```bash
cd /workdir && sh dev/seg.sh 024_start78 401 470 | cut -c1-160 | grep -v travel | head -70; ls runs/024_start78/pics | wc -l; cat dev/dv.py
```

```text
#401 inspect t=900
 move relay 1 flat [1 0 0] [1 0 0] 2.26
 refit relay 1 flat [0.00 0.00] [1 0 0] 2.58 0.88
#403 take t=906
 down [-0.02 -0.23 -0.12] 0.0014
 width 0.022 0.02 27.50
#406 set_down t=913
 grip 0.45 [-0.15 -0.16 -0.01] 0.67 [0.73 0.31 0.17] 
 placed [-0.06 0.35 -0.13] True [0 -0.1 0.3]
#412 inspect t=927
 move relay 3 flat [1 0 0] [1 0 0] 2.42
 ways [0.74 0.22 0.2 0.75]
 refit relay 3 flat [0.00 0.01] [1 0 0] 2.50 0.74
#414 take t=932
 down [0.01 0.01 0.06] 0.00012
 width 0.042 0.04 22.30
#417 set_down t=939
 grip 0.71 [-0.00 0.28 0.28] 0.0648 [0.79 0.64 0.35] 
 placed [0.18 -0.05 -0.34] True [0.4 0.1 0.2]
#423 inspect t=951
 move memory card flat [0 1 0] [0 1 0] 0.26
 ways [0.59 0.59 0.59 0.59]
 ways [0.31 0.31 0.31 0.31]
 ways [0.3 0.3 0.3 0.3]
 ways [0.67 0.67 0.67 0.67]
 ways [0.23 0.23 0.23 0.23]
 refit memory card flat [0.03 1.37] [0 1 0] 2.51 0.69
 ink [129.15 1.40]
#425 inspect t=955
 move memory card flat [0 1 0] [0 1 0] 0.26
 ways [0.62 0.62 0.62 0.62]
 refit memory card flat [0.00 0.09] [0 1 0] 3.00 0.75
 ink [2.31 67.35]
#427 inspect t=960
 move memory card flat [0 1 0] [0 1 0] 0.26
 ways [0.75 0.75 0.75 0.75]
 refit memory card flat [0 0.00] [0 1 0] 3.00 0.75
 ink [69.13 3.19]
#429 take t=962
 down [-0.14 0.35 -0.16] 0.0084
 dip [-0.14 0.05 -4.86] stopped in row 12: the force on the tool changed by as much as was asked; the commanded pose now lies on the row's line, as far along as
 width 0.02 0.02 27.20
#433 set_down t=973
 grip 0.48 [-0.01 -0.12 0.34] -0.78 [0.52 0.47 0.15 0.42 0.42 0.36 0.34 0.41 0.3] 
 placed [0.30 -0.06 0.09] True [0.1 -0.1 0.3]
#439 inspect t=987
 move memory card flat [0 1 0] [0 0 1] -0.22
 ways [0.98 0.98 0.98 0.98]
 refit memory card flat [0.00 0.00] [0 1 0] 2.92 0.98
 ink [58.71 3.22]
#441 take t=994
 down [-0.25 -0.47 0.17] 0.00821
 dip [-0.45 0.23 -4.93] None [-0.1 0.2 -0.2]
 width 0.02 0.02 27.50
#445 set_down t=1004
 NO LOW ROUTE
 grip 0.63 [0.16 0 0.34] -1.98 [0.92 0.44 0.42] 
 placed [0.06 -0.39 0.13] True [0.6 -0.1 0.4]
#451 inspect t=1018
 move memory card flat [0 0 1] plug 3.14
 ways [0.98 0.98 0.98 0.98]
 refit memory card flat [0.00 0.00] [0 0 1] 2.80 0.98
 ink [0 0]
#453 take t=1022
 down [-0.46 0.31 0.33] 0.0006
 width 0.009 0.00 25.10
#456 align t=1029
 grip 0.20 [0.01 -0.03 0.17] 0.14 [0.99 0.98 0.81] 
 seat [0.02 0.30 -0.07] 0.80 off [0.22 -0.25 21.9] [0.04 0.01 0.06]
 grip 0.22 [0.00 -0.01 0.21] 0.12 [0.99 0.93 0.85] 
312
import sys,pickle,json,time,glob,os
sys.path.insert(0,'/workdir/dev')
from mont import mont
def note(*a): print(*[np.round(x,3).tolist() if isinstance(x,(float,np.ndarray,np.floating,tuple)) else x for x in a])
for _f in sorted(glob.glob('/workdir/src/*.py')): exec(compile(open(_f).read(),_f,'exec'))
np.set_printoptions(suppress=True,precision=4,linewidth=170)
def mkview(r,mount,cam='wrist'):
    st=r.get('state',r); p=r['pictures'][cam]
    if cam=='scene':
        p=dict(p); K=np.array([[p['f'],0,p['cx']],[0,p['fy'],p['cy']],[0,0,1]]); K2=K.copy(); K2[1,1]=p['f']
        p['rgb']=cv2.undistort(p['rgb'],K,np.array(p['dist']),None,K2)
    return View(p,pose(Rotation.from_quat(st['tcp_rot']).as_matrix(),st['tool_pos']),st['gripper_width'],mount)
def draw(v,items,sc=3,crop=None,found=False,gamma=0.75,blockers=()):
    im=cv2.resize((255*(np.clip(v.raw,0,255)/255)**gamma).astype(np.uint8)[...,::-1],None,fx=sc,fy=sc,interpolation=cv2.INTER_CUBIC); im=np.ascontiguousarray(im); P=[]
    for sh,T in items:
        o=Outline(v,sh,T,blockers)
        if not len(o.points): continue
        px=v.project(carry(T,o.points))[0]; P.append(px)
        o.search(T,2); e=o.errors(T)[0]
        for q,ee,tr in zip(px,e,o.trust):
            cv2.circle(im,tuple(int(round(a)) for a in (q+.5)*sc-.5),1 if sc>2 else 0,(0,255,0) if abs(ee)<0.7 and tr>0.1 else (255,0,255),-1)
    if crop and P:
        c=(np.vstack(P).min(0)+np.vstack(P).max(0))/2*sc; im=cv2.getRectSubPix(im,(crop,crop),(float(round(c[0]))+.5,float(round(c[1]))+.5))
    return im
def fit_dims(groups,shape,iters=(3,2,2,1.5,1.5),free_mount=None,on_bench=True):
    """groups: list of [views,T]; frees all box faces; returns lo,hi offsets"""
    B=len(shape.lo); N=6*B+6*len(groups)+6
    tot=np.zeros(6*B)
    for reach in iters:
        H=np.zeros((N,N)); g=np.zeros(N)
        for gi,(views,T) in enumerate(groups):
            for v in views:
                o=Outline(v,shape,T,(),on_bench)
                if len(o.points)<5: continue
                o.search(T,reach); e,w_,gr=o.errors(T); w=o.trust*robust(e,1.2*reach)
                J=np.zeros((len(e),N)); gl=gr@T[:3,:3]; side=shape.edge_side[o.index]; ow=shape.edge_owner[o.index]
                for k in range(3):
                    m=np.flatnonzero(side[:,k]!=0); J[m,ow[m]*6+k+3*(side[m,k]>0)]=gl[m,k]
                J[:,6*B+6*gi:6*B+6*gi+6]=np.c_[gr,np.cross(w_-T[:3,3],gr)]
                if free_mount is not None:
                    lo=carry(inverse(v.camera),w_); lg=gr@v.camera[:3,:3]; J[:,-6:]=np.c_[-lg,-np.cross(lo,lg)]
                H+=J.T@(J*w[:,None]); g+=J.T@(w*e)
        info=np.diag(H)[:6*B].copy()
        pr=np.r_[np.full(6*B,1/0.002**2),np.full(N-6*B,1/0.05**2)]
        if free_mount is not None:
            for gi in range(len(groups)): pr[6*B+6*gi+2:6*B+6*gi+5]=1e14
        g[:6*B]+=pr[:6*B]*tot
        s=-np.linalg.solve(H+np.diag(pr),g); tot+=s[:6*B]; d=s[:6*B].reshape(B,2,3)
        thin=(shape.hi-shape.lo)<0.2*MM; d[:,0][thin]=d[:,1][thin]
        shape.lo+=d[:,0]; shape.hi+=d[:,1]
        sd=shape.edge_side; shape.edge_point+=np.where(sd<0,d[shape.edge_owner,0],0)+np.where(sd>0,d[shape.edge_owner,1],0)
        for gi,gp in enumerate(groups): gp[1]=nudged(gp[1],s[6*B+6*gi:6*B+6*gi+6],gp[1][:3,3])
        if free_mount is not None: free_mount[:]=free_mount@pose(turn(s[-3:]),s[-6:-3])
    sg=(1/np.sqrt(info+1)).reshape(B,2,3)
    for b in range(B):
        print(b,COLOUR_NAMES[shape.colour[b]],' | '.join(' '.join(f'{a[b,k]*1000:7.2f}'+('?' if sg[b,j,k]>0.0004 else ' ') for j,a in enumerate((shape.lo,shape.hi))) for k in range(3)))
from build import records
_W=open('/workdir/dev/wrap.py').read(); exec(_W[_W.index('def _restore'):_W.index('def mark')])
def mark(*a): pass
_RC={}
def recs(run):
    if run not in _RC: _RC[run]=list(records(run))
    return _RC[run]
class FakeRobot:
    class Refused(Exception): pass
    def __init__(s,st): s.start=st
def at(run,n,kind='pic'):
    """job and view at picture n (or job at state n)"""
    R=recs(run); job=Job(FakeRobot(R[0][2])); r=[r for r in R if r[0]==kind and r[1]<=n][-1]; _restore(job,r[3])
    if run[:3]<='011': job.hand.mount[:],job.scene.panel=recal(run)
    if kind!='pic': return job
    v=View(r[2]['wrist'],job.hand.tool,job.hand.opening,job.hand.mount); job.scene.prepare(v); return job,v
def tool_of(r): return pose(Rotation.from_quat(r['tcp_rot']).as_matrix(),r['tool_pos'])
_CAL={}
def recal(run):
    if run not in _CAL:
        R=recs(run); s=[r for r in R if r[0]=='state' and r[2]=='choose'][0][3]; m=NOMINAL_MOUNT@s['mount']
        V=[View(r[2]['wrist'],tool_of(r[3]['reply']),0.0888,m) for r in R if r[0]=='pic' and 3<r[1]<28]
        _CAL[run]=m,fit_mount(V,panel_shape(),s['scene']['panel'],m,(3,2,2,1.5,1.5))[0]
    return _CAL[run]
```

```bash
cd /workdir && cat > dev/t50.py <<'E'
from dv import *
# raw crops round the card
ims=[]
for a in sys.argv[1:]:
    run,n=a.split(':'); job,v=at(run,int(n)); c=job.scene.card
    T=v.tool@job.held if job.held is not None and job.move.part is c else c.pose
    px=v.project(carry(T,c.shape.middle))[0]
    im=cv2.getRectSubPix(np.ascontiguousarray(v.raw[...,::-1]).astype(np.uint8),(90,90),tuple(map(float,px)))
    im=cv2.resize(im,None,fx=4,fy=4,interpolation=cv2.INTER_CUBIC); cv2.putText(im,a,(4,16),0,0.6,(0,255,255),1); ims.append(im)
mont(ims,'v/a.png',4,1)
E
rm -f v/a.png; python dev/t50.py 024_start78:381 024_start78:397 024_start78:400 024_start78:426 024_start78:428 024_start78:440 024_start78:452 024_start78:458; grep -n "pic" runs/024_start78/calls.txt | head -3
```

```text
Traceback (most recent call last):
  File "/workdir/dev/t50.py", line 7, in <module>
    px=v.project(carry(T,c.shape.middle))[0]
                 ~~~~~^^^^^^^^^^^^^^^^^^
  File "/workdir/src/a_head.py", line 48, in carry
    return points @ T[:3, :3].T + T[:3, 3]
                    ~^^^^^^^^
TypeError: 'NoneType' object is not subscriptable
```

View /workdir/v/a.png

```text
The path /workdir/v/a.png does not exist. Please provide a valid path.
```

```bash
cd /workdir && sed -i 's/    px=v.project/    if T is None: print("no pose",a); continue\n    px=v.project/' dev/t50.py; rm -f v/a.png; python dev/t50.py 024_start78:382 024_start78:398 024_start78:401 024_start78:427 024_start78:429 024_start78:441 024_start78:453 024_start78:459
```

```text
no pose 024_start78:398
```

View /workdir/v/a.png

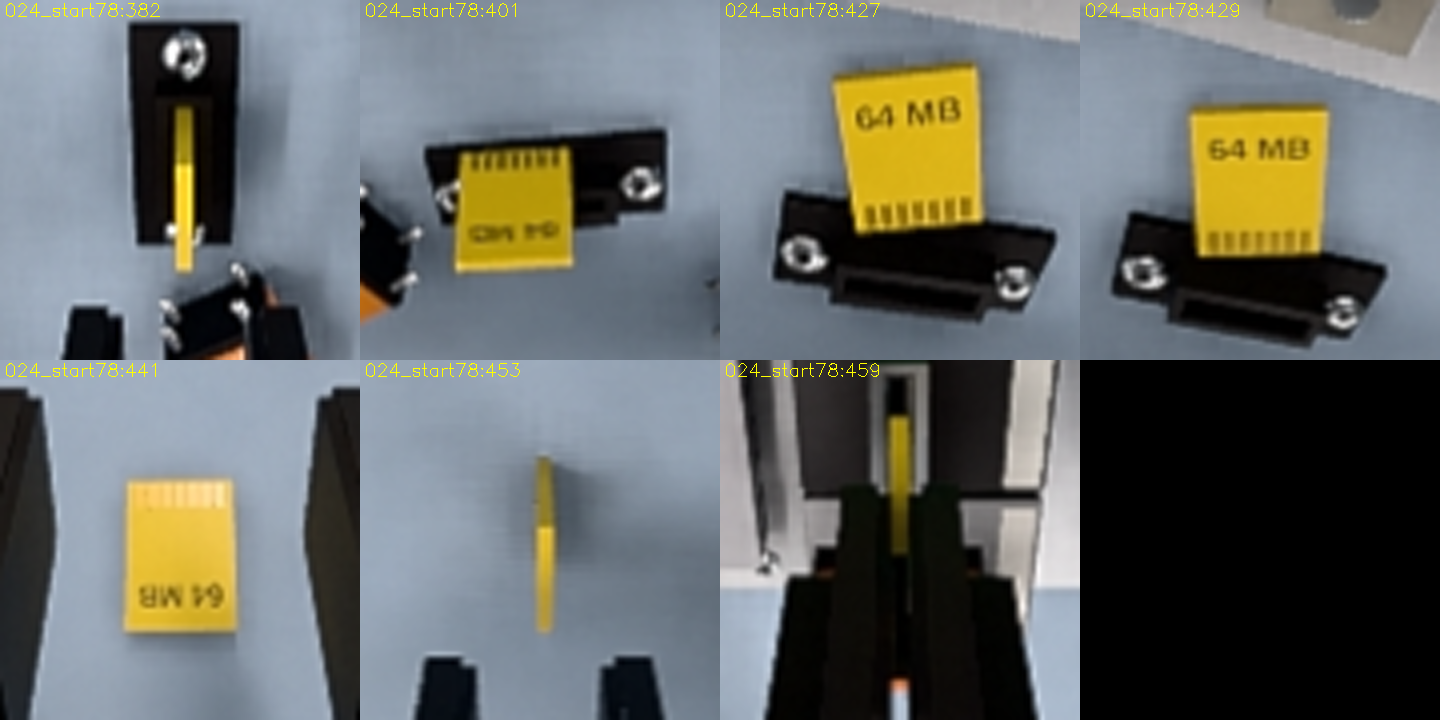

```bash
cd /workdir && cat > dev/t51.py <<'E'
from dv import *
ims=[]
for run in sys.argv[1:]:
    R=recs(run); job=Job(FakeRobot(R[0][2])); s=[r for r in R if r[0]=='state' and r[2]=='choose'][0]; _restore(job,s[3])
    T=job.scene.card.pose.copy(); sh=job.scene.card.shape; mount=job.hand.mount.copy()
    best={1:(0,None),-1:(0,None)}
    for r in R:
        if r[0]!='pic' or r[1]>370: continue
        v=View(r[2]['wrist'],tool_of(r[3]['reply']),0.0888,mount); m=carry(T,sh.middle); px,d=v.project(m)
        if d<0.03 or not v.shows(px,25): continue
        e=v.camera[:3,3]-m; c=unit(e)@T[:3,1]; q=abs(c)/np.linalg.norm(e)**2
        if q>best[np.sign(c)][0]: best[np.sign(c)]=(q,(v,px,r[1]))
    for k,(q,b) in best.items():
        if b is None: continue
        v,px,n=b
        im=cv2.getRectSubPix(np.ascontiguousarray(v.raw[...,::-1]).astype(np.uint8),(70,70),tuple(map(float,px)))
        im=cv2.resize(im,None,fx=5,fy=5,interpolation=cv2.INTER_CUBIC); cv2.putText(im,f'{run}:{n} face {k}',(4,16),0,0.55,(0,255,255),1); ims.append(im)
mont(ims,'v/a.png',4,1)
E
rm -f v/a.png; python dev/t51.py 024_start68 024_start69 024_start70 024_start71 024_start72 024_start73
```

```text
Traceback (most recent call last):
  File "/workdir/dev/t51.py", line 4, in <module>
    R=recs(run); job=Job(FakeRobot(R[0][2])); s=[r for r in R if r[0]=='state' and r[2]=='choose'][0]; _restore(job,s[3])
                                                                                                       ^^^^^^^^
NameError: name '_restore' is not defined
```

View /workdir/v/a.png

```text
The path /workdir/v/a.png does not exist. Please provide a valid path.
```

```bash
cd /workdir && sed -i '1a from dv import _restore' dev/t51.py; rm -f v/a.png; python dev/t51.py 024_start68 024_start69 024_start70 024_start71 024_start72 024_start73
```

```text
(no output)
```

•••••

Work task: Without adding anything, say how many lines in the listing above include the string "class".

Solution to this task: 2